Once upon a time, in (what is now, but what was once not) the Kingdom of Dis, the Group of Seven (so-called due to seeming influence of certain group members, there were actually many more participants in the GoS, some of whom history has forgotten willingly, or not) decided it was time to forge something new based on something that was old.
Beg, Borrow, Steal, was the GoS philosophy du jour. What they would synthesize from the past would come to leave its stamp upon the world. And when a stamp is upon the world, the people of that world can only adjust themselves to it according to their own temperaments. Rare is the time in history when so few individuals are so supremely leveraged to bring about so much change, so swiftly, and by such (relative) primitive means, for good or for ill.
The problem at hand, as the GoS saw it, was one of property, whether land or chattel or both. Many of the Group wanted to expand their interests towards the West on the little island they found themselves upon, which their current Monarch found to be unnecessary. Still others were concerned about losing their hold on their chattel slaves; the latest intriguing rumours from the Monarch's court far across the ocean suggested that this was (paradoxically!)1 going out of style.
It helped that several of the Group's members were necromancers. The term is meant quite literally, they would take the spirits of the dead and give them a new sort of quasi-life within a framework of what the group was trying to accomplish. Some of the sorcery was quite local from lifting from still-present indigenous populations. Some of it went deeper into the past.
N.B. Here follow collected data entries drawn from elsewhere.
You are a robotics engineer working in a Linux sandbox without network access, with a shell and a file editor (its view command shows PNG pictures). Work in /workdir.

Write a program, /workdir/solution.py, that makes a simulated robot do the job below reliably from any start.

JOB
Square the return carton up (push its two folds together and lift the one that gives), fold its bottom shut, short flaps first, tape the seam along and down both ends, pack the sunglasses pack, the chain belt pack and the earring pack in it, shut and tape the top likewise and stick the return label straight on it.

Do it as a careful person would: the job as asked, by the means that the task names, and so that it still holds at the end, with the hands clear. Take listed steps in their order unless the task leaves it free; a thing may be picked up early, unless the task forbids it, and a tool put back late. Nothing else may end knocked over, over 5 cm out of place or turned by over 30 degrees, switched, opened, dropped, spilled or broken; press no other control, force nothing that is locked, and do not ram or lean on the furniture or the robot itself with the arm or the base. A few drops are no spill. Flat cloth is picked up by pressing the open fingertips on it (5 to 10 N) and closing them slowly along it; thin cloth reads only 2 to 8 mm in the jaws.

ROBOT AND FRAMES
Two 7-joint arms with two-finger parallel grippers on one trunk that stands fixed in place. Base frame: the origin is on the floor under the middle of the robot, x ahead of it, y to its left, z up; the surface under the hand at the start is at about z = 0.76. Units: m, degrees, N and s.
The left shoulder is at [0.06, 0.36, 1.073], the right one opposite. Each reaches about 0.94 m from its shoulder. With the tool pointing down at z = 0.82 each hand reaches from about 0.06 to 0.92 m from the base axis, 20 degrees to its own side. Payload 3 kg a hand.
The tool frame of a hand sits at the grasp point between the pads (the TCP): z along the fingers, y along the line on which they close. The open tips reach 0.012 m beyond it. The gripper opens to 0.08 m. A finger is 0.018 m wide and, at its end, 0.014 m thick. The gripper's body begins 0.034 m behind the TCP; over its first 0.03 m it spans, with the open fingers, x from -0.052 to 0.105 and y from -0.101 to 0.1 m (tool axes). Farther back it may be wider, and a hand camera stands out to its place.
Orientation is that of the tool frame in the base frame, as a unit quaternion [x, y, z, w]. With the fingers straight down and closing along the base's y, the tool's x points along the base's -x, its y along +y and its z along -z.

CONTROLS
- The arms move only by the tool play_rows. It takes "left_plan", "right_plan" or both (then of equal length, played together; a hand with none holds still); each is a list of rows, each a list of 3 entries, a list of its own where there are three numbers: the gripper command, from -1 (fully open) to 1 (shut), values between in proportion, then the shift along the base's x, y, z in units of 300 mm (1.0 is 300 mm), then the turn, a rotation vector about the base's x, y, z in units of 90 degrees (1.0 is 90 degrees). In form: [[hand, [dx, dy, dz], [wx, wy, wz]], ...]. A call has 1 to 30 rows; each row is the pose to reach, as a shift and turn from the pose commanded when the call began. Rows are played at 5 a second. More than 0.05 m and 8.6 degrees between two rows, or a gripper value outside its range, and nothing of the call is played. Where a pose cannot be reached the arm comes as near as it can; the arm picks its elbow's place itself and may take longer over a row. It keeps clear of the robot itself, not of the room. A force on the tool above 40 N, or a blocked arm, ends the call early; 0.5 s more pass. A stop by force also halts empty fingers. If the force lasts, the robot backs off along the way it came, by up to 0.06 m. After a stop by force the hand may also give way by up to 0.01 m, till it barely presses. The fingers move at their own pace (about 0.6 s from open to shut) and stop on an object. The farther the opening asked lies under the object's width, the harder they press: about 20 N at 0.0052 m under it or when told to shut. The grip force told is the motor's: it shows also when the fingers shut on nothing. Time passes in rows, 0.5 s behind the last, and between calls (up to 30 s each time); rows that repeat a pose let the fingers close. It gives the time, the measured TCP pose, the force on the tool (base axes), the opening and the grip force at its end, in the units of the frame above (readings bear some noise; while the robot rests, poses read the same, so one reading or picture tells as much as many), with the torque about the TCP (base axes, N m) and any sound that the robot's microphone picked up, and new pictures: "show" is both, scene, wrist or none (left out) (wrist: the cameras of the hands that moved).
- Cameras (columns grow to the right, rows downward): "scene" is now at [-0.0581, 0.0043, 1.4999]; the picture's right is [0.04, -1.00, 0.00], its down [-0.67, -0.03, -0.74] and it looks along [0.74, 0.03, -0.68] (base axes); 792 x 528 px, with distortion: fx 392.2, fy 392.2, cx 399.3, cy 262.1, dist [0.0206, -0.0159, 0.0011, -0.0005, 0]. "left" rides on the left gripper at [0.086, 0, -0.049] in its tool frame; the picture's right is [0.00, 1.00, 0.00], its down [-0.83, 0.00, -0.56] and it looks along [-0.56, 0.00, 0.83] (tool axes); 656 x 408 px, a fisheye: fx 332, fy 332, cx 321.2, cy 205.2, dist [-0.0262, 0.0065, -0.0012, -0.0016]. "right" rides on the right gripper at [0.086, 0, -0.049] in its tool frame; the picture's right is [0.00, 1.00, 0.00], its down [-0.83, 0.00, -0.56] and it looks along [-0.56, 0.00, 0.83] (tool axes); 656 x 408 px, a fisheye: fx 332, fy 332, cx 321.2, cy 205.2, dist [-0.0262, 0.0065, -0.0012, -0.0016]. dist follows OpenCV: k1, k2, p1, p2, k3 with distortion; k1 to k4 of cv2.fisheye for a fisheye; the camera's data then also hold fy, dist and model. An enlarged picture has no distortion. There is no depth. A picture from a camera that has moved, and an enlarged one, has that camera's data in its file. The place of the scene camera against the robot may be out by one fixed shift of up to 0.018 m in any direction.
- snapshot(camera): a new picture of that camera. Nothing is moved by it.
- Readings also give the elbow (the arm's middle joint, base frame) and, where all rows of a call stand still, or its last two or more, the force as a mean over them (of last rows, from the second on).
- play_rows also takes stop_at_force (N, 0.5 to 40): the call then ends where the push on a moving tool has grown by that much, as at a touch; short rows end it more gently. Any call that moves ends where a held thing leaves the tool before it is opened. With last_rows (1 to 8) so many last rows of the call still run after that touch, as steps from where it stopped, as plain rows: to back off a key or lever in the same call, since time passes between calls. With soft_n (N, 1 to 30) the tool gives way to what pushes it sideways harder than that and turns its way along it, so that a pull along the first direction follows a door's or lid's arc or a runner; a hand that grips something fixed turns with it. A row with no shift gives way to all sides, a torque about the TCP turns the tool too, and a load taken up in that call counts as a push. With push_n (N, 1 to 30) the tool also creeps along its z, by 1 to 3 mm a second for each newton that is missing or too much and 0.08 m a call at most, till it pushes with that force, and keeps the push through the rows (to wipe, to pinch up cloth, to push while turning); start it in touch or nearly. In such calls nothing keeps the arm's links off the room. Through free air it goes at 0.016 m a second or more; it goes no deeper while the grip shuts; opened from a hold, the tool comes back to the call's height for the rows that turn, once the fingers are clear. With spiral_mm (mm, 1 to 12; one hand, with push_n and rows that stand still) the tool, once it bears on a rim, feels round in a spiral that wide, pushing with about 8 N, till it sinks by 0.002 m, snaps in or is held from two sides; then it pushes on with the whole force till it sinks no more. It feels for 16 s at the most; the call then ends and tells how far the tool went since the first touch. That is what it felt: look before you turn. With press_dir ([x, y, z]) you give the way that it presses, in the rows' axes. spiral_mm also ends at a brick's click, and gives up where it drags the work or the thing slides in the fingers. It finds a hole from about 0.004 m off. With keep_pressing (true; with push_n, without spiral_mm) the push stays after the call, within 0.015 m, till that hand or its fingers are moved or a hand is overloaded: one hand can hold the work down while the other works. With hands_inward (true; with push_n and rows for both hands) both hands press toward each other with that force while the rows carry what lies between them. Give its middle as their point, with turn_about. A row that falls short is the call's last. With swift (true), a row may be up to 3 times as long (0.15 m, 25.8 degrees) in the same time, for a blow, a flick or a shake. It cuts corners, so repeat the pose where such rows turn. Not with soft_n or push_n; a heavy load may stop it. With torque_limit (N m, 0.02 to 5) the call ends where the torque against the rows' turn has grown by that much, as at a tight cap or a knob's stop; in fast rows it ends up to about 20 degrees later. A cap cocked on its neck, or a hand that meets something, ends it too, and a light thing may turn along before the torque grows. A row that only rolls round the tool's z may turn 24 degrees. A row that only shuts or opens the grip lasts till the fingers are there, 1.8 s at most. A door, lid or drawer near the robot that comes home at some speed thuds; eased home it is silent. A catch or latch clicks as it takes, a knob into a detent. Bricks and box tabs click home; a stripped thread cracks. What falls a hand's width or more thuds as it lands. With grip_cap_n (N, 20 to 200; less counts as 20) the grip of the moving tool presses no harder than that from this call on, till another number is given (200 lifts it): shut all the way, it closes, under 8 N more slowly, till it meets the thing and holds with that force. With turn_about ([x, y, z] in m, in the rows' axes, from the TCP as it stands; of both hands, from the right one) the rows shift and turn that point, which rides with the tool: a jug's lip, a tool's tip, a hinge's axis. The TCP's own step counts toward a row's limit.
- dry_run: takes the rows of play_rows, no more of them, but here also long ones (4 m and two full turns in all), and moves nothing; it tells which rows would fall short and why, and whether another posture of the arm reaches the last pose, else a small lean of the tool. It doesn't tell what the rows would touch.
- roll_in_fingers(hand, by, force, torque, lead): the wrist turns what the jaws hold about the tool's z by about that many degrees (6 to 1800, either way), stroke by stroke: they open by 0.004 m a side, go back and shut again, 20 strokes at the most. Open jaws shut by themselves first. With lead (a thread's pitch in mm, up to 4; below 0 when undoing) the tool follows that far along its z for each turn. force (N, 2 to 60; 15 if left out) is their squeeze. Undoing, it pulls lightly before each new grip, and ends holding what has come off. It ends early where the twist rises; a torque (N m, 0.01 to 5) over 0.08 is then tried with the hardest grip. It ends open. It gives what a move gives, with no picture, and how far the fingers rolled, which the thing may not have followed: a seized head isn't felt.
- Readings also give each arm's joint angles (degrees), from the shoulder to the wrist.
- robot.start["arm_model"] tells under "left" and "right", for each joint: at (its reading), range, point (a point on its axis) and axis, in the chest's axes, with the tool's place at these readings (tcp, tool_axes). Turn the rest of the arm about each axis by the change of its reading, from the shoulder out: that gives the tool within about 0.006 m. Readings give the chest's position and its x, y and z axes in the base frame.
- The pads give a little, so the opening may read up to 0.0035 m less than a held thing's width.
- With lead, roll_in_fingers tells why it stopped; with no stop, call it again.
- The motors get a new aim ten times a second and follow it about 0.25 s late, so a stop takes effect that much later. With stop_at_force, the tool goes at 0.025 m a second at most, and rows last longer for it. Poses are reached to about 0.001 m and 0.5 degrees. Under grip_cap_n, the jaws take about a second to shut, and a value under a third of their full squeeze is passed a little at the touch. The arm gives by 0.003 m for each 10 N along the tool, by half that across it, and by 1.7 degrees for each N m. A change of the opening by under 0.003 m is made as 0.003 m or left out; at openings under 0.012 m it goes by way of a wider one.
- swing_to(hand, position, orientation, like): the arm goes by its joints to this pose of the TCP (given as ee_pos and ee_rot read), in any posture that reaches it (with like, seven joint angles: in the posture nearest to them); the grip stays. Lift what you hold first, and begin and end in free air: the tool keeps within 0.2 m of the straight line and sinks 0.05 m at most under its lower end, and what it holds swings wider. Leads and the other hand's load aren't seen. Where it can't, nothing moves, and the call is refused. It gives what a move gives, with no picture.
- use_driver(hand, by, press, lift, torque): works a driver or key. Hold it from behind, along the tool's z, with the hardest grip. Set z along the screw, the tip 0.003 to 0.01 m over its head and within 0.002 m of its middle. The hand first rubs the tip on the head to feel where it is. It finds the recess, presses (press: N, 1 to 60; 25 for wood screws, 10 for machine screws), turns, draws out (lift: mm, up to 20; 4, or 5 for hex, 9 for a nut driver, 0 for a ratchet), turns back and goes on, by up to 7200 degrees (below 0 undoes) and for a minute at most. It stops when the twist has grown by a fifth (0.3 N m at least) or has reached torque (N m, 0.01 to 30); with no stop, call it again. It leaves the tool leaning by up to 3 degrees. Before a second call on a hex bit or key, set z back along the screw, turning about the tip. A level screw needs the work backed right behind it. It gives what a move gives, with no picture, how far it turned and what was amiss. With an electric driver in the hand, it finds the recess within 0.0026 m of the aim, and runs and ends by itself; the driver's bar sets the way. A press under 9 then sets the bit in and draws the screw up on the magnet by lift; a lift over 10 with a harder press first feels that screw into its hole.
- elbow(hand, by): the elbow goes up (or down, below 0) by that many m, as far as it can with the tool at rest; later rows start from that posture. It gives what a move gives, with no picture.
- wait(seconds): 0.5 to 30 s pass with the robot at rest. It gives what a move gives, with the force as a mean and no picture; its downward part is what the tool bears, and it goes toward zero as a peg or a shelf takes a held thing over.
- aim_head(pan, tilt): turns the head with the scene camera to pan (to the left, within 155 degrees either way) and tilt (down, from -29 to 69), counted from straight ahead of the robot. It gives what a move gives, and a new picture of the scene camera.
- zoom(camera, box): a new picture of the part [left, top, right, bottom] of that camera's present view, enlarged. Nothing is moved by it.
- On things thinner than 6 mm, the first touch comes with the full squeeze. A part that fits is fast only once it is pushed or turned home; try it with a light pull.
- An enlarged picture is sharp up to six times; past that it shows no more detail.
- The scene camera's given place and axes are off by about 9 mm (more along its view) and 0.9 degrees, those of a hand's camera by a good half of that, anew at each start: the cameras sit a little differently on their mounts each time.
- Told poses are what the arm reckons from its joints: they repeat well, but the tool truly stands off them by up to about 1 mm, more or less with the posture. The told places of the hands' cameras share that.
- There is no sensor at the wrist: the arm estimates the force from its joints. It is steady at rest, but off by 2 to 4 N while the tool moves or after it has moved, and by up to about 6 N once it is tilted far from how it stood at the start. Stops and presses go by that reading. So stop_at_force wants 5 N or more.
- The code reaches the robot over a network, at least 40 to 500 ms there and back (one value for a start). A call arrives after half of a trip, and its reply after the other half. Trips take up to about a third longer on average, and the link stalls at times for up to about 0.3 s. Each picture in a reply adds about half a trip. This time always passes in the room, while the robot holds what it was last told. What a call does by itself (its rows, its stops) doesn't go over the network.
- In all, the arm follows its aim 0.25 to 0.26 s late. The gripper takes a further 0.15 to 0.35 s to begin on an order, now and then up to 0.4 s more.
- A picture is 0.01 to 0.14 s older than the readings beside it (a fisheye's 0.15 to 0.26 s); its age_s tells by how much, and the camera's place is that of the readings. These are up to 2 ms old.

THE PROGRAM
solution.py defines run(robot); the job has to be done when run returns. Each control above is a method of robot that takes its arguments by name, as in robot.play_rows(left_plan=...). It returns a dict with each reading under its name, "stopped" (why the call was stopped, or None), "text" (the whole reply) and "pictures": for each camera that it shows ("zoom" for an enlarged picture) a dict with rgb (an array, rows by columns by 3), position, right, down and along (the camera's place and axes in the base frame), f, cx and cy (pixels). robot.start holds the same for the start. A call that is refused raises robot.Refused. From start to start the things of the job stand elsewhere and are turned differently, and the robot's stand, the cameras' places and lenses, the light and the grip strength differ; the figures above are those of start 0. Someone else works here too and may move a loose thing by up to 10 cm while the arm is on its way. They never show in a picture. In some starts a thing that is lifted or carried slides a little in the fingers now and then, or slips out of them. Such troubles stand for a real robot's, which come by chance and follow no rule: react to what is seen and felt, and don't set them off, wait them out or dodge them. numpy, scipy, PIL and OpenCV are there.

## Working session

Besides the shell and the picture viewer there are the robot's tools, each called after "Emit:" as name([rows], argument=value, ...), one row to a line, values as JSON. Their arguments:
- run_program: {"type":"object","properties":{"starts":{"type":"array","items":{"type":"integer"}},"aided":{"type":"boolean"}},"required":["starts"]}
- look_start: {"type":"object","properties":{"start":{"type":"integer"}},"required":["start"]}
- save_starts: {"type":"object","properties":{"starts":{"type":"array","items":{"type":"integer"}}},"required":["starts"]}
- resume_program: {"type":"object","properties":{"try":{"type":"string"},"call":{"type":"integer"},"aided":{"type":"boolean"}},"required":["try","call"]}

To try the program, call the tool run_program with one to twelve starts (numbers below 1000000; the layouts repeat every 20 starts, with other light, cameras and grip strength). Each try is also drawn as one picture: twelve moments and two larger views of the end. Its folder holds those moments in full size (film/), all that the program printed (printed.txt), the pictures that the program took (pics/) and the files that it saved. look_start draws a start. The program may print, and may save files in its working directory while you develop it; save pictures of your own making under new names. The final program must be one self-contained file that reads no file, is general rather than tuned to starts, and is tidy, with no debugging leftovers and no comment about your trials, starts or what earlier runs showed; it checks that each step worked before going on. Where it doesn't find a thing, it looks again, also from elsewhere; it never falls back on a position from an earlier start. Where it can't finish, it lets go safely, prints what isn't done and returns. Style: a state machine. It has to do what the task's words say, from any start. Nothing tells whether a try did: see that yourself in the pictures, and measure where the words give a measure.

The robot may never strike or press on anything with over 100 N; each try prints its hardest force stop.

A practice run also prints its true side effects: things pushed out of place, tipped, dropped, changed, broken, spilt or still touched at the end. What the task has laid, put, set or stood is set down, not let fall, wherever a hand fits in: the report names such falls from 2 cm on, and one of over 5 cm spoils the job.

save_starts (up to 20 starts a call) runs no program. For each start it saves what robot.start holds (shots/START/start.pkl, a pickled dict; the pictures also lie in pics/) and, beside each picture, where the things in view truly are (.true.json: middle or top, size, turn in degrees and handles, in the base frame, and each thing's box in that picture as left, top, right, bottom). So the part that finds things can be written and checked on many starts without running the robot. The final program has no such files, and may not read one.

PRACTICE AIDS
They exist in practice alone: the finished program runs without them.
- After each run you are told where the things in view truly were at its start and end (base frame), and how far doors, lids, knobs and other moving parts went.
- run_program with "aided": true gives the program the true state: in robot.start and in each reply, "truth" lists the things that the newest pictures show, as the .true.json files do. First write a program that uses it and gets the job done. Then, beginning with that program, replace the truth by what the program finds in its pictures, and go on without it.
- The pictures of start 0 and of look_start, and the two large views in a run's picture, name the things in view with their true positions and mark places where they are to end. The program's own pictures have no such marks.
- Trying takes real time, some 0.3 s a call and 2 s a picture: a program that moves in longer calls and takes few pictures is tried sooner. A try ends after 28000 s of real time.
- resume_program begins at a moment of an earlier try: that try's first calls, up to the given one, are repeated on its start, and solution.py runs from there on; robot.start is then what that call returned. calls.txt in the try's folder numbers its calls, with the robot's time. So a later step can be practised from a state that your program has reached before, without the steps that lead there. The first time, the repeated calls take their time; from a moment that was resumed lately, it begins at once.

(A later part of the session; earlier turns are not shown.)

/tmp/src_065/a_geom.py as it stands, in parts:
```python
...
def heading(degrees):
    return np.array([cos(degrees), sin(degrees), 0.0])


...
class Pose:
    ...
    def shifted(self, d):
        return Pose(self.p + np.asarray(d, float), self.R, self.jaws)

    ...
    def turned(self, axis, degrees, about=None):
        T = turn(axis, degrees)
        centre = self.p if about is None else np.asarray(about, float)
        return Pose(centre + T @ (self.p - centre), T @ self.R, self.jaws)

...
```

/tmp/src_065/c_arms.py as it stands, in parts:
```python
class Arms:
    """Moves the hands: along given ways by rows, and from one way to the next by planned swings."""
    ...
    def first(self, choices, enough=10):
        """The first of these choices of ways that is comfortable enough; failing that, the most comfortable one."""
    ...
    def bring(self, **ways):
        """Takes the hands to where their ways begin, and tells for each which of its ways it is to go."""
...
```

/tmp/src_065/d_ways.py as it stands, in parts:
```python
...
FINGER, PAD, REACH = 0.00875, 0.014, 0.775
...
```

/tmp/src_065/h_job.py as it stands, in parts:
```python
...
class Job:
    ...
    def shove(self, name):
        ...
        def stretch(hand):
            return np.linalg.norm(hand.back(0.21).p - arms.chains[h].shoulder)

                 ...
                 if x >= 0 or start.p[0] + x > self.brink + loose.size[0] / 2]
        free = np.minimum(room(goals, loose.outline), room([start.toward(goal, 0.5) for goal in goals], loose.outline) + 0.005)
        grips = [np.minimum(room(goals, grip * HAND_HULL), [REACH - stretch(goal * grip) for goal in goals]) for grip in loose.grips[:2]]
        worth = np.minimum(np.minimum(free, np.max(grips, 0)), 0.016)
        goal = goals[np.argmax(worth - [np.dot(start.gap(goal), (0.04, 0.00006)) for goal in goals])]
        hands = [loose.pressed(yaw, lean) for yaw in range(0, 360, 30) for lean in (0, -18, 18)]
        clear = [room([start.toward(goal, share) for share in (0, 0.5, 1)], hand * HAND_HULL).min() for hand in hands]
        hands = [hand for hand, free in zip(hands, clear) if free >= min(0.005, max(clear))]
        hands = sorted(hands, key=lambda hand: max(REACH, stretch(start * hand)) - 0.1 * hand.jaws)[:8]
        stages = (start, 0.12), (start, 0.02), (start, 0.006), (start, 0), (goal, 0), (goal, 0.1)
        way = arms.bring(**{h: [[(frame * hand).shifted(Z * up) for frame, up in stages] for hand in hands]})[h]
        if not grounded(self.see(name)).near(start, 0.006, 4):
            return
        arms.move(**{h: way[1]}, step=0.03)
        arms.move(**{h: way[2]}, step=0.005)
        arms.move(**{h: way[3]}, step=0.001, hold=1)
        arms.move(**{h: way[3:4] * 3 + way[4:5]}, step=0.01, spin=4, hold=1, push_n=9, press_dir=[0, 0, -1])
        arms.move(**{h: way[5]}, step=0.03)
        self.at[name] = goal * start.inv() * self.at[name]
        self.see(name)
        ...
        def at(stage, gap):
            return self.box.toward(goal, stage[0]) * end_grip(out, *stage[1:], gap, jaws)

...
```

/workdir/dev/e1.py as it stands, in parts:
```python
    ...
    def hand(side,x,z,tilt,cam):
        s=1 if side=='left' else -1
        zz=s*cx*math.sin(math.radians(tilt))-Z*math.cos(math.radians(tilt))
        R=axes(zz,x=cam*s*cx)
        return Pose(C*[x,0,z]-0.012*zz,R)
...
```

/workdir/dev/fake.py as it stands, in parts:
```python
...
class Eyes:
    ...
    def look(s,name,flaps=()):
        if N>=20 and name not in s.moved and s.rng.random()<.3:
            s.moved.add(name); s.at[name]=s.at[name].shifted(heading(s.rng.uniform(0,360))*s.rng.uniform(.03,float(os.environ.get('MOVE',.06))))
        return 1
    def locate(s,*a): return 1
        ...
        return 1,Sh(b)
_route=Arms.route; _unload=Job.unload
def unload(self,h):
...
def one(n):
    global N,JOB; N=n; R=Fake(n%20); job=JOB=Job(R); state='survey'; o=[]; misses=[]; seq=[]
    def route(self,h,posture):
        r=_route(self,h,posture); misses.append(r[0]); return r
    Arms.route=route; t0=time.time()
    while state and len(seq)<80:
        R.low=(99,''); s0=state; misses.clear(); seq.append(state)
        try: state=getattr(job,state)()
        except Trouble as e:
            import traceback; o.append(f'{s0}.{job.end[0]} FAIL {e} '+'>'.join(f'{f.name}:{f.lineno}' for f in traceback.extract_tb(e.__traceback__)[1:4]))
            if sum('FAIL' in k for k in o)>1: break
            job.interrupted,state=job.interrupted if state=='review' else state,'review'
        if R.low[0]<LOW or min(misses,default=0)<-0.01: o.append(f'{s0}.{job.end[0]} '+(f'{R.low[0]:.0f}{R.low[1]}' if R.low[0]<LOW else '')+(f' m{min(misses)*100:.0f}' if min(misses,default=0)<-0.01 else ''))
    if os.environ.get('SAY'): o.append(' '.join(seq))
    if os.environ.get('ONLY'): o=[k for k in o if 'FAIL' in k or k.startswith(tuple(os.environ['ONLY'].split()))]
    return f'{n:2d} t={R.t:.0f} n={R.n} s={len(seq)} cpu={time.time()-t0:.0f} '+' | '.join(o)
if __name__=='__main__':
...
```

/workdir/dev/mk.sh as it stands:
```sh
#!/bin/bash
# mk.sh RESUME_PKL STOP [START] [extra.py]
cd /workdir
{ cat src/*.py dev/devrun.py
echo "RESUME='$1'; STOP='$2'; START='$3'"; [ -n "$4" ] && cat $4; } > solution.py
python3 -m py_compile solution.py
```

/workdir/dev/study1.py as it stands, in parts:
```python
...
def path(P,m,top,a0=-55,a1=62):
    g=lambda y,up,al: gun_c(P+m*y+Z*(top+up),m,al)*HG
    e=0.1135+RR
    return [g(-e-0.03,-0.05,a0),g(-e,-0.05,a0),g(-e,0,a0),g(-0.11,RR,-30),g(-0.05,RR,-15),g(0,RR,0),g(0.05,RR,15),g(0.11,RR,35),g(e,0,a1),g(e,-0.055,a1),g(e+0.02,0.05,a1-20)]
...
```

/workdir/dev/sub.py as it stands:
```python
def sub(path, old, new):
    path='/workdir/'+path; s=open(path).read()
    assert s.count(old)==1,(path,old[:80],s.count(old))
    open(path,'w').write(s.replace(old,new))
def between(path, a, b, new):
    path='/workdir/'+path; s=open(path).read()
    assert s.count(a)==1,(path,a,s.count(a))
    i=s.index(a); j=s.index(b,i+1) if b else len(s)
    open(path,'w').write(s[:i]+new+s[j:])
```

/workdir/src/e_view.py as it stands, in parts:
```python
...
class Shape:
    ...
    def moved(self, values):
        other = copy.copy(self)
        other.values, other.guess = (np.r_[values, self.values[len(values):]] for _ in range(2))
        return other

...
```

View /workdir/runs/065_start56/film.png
To say that the Group was ultimately successful in their endeavors would be a titanic understatement, and there is much historical documentation that modern day necromancers thump their thumbs upon like a latter day bibble in a travelling evangelical's tent. A compounding of sorcery that works its rhizomes into every nook and cranny of modern life, like kudzu.
Here in the present, Yule, Shalako, Soyal, the Winter Solstice, fast approaches. The darkest night before the dawn of the shortest day, the days then growing through the new year like a luminal fruiting mushroom body, and with that growing light comes opportunity for better decisions to be made, perhaps this go-around with a little less necromancy and a little more justice in the here-and-now. Will enough people have what is needed to throw off the bindings?